Ray creció en Leicester, Inglaterra, y luego se mudó a una zona costera que en los 90 acogía refugiados de la crisis de los Balcanes. Fundó una organización benéfica para huérfanos. Fue propietaria y administradora de un restaurante y un hotel en Herne Bay que luego se endeudaron. Tras divorciarse y obtener la custodia de sus tres hijos, se matriculó en la universidad a los 45 años y en cinco años obtuvo una maestría en escritura creativa por la Universidad de Kent.

“Natali me pareció una persona sumamente inspiradora y fascinante”, escribió una amiga de toda la vida en una carta presentada al tribunal.

Ray trabajó como ayudante de cátedra de teatro, publicó poesía y tradujo literatura serbia al inglés. Según su abogada, durante la última década ha luchado contra un tipo raro de cáncer de sangre y ha continuado con quimioterapia mientras estaba encarcelada en Virginia.

Según la fiscalía, los cargos por posesión de herramientas para el robo se derivan de las pelucas que supuestamente usaban Krndija y Ray, y de un abrigo con bolsillos interiores profundos que supuestamente usaba Krndija para esconder el vino.

Los propietarios del restaurant en Virginia afirman que este hombre escondió botellas de pinot noir de alta gama dentro de su abrigo. (Christian Borel) (Christian Borel)

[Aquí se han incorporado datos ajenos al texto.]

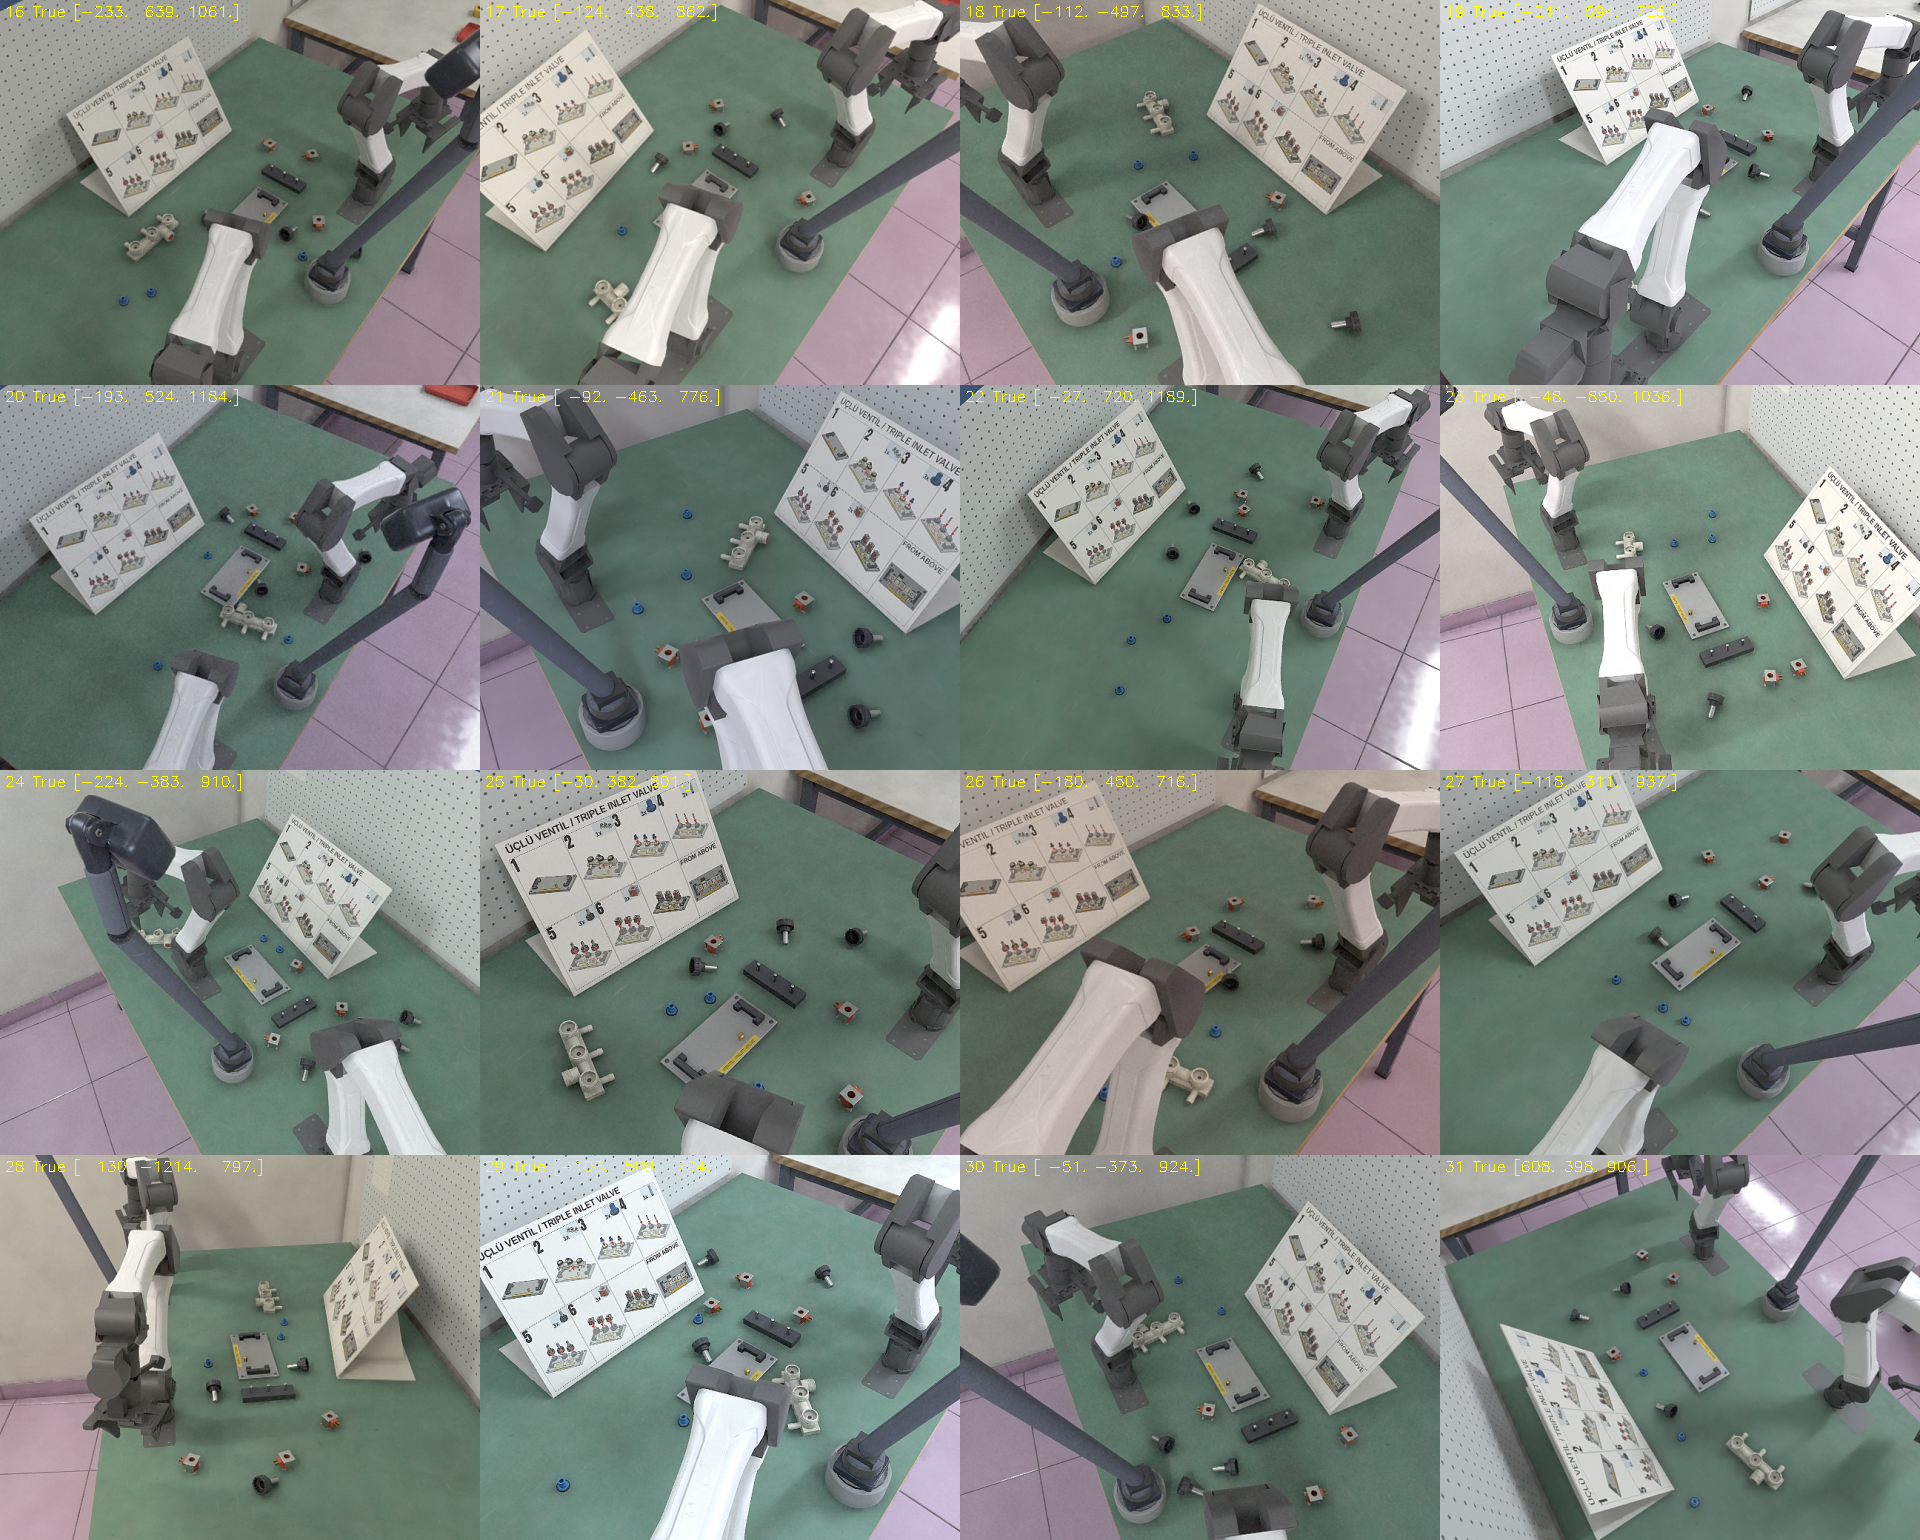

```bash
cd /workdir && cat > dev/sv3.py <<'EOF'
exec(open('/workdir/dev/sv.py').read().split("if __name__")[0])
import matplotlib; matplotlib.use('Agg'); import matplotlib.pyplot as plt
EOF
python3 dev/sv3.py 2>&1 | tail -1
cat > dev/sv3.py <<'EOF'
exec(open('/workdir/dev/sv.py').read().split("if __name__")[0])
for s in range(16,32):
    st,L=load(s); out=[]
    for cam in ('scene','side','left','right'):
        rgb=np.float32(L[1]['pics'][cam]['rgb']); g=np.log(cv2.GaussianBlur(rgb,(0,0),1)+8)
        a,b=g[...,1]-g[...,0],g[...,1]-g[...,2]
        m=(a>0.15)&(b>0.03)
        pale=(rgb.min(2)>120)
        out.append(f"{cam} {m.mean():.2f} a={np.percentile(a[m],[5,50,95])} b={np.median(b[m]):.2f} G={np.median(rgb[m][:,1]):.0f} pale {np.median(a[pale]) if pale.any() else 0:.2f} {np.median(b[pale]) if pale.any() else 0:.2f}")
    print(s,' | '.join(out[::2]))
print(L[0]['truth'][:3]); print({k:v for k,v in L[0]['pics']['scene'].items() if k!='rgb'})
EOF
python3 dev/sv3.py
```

Al inicio de la investigación, Christian Borel, hijo de los Borel, sommelier y copropietario, creyó que habían robado seis botellas. Dos fueron recuperadas cerca del coche utilizado en la huida. Después descubrió que dos de las botellas supuestamente desaparecidas habían sido trasladadas a otro estante de la bodega semanas antes. “He aprendido a guardar mejor las cosas”, bromeó.

Según los Borel, Bell llegó el 13 de abril con los vinos recuperados. Parecían auténticos: un Romanée-Conti 2020 y un Richebourg 2019, ambos de la legendaria bodega Domaine de la Romanée-Conti en Borgoña, Francia. Los Borel cotejaron los números de serie con sus registros, aunque concluyeron que el valor de los vinos se había desplomado.

Antes del robo, los Borel esperaban que el precio de las dos botellas aumentara con el tiempo. “Para mí eran una inversión”, dijo Celeste Borel. “Ahora casi no valen nada”. Los Borel afirmaron que no pueden estar seguros de que no hayan sido manipuladas.

Ni siquiera sé si son buenos, Mike —recordó Celeste Borel haberle dicho al detective.

Sumption, el sheriff, confirmó los recuerdos generales de los Borel sobre el reencuentro. Bass, el fiscal, dijo que desconocen dónde estuvieron las botellas o quién las entregó a la oficina del defensor público.

“¿Podría haber sido incluso el propio Krndija? Supongo que nunca lo sabremos”, dijo Bass.